先行研究との違い: 以前のME/CO解析はしばしば中立変異も含めた非特異的な検定であったが、本研究は機能的変異のみを対象とすることで特異度を大幅に向上させた点で、これまでの研究と異なる。また、Sanchez-Vega et al. Cell 2018Lawrence et al. Nature 2014などの大規模ゲノム解析は個々のドライバー変異を特定してきたが、本研究はそれらの組み合わせ効果に焦点を当てた点で対照的である。

新規性: 本研究で初めて、PIK3CA→NFE2L2という扁平上皮癌における相乗的進化軌跡を新規に同定し、その機能的依存性を実験的に検証した。この軌跡はAKT/NRF2経路の相乗的活性化として理解でき、これらの変異が共存する場合にはPI3K単独阻害でも部分的な有効性があることを示した。また、Behan et al. Nature 2019などのCRISPRスクリーニングデータとTCGAデータを統合し、EDsの機能的影響を大規模に検証した点も新規性が高い。
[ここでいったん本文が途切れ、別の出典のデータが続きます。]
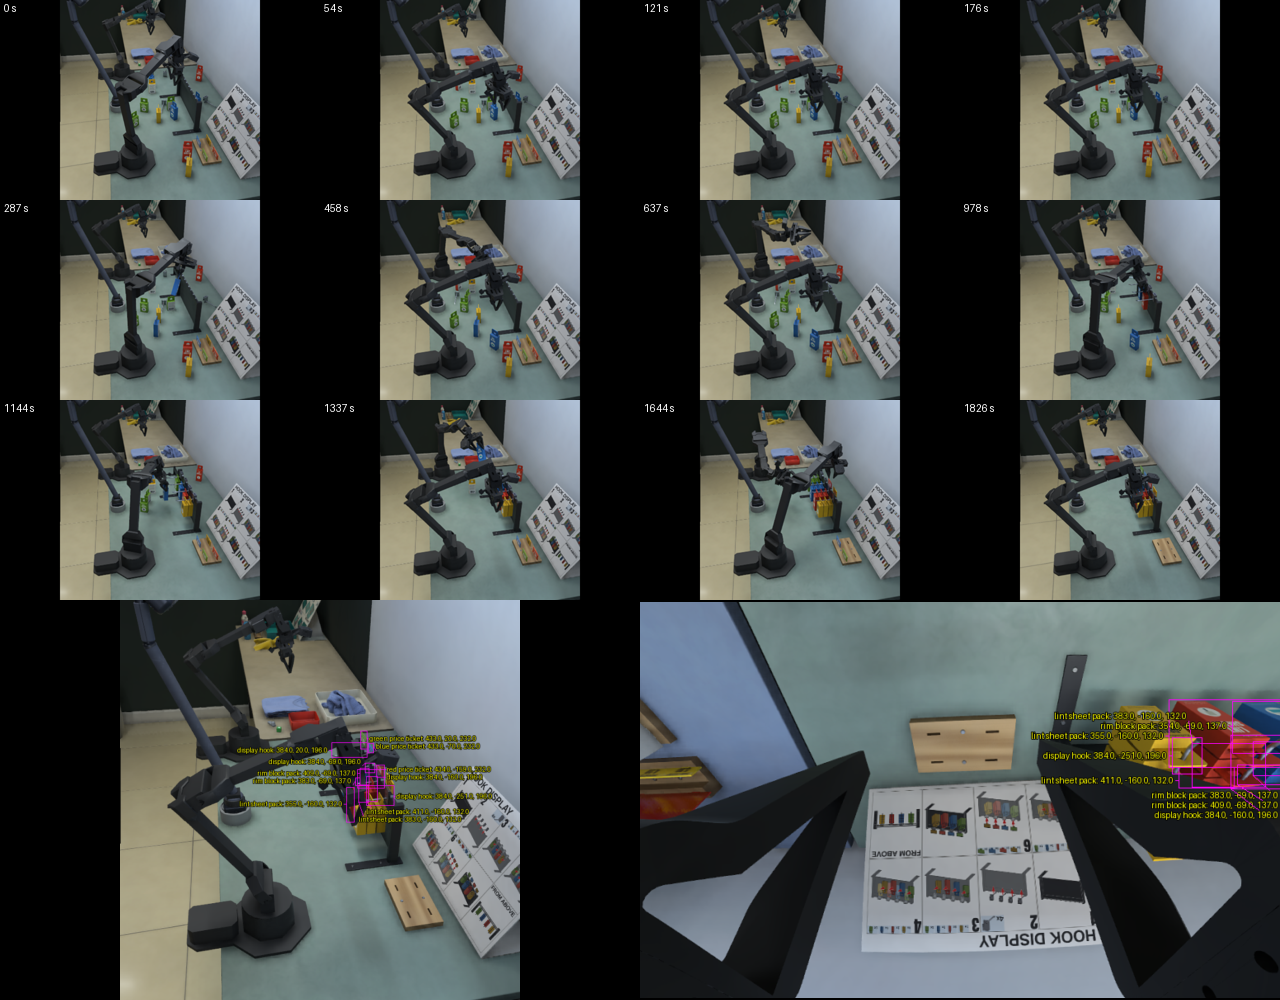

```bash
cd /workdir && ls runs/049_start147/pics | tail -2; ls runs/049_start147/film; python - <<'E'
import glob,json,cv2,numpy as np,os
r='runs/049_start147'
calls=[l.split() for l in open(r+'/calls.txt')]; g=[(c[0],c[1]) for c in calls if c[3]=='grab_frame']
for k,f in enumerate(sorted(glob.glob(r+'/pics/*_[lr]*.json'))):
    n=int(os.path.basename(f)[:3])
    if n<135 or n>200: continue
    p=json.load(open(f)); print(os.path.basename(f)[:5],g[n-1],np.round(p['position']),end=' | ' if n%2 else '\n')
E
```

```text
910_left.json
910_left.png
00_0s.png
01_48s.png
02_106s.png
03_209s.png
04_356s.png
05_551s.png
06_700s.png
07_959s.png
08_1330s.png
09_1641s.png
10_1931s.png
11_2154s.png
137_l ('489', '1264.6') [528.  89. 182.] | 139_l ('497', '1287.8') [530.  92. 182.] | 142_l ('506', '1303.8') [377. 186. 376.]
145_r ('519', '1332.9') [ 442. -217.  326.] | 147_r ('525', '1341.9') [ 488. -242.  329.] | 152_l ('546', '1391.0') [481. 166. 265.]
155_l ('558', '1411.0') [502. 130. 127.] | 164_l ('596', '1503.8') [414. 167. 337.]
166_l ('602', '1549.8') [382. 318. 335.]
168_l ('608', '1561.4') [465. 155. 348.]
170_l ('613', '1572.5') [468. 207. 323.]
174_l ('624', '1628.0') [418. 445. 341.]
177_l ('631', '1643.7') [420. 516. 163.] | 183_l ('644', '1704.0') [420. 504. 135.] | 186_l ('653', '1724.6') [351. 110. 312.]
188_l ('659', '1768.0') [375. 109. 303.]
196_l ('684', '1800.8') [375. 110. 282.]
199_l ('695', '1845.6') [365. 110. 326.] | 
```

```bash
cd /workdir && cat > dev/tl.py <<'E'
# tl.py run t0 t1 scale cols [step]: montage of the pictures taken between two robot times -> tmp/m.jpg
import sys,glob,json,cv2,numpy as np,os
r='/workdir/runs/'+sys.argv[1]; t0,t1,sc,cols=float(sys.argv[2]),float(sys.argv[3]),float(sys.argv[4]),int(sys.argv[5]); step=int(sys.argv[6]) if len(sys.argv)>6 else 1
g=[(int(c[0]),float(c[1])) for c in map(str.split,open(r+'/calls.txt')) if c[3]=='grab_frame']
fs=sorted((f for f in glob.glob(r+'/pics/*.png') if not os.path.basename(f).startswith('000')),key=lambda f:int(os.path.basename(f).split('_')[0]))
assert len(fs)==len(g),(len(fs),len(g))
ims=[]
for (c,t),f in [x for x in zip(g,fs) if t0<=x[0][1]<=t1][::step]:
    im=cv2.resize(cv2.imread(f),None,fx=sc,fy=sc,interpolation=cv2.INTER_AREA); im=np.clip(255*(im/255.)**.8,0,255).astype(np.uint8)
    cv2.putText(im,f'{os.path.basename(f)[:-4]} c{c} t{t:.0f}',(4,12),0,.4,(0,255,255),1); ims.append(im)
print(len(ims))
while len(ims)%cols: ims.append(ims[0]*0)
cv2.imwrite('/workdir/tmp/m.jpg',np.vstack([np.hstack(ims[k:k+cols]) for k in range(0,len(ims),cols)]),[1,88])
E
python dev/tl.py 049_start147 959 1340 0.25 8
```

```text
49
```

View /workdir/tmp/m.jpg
臨床応用: 本知見は治療抵抗性の予測に直接利用できる可能性がある。KRAS+STK11/KEAP1変異共存が予後不良・免疫コールド表現型と関連するという知見はNSCLCの免疫療法予測バイオマーカーとして注目されており、本研究はその機能的根拠を提供した (例: Skoulidis et al. CancerDiscov 2015Jamal-Hanjani et al. NEnglJMed 2017)。EDsを考慮した組み合わせ治療 (例: PIK3CA+NFE2L2共存例への二重阻害療法) の設計は、臨床現場での個別化医療の推進に貢献しうる。Chakravarty et al. JCOPrecisOncol 2017のような知識ベースに本研究のEDs情報を統合することで、より効果的な治療戦略の立案が可能となる。
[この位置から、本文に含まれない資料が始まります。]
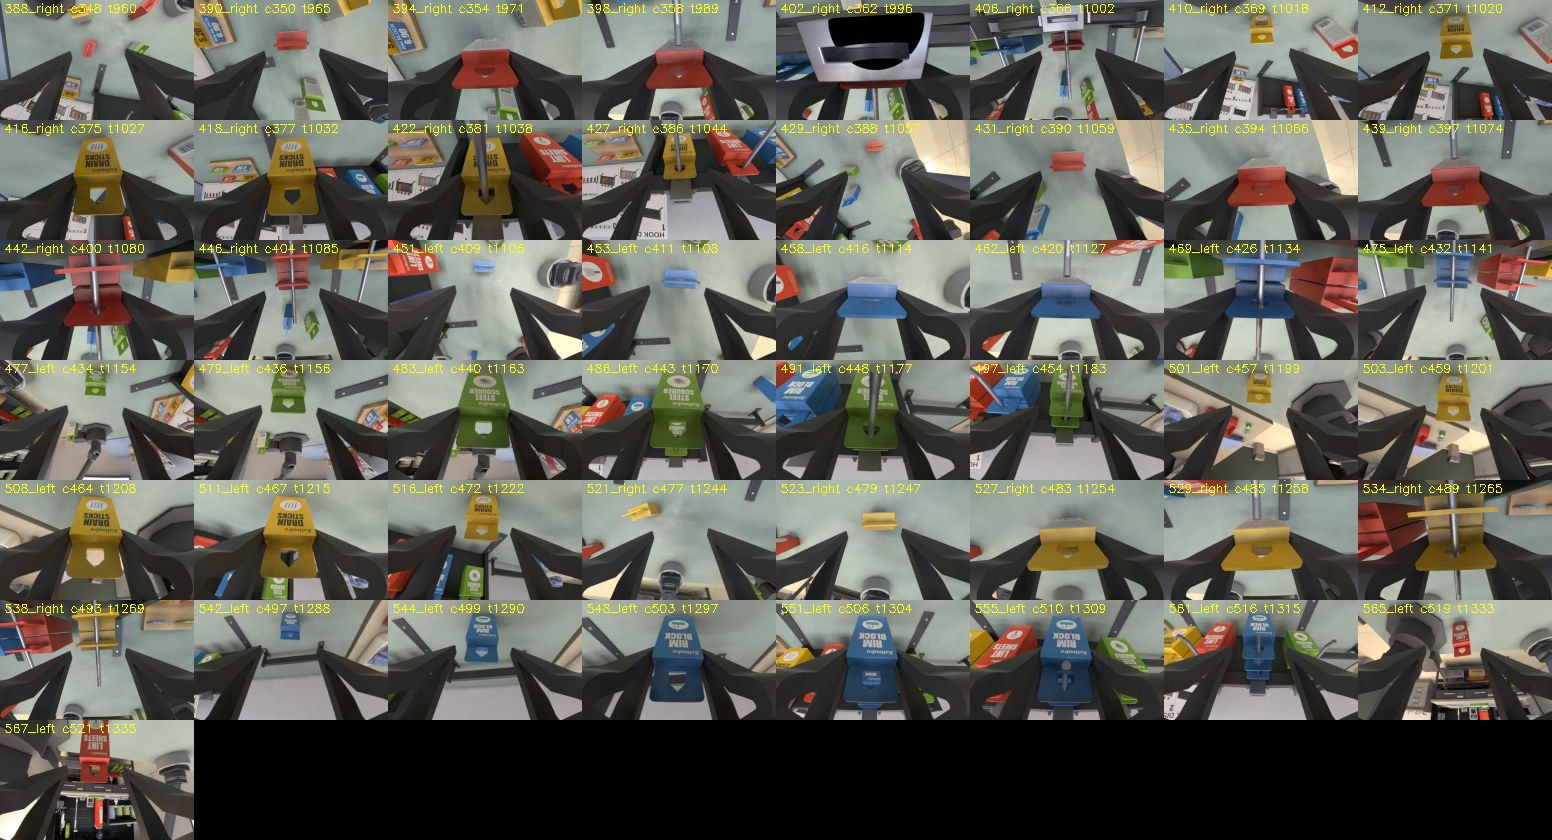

残された課題: 今後の検討課題として、進化軌跡の時系列解析をさらに詳細に行うこと、腫瘍微小環境依存EDsの解明、そして単細胞ゲノミクスと統合したより詳細な進化的依存関係の解明が残されている。また、本研究で用いた遺伝子スクリーニングは細胞増殖に直接関連しない機能的アルテレーション (例: DNA修復、p53シグナル伝達) の検証には限界があるというlimitationも認識された。

方法

TCGA (32がん種、9,083腫瘍) から体細胞変異 (399遺伝子)、コピー数変化 (124欠失領域・104ゲイン領域)、遺伝子融合 (122種) を解析し、機能的アルテレーションと中立アルテレーションに分類した。機能的変異 (ホットスポット変異・トランケーション変異・機能証拠あり変異) のみを対象にSELECT (Selection of Evolutionarily Convergent Alterations) アルゴリズムを適用し、pairwise ME (mutual exclusivity) およびCO (co-occurrence) 依存関係を同定した。機能的検証は4つの大規模遺伝子スクリーニング (AVANA: CRISPR-Cas9、DEMETER2・DRIVE: shRNA、SCORE: CRISPR-Cas9) と、KRAS変異細胞株であるA549細胞株を含む2,000がん細胞株 (CCLE) を用いて実施した。ベイズ因子 (Bayes factor, BF) を用いて二重アルテレーション細胞株と単一アルテレーション細胞株の遺伝子ノックアウト感度を比較した。このベイズ的アプローチは、複数の共変量 (腫瘍サブタイプ、増殖培地、マイクロサテライト不安定性 (MSI) ステータスなど) の影響を補正し、変動性の高いデータやサンプルサイズの小さい実験において、従来の分散分析 (ANOVA) よりも偽発見率 (FDR) を低減することが示された (Extended Data Fig. 7)。CTRPおよびGDSCデータセットの薬剤感受性データで進化軸別の治療応答を評価した。統計解析には、Student t-testおよびSpearman correlationを用いた。